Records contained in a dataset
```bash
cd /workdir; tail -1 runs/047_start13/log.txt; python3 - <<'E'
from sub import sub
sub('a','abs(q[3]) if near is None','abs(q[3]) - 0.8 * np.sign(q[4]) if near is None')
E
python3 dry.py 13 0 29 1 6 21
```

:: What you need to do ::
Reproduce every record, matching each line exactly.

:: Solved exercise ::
```bash
cd /workdir; tail -1 runs/047_start13/log.txt; python3 - <<'E'
from sub import sub
sub('a','abs(q[3]) if near is None','abs(q[3]) - 0.8 * np.sign(q[4]) if near is None')
E
python3 dry.py 13 0 29 1 6 21
```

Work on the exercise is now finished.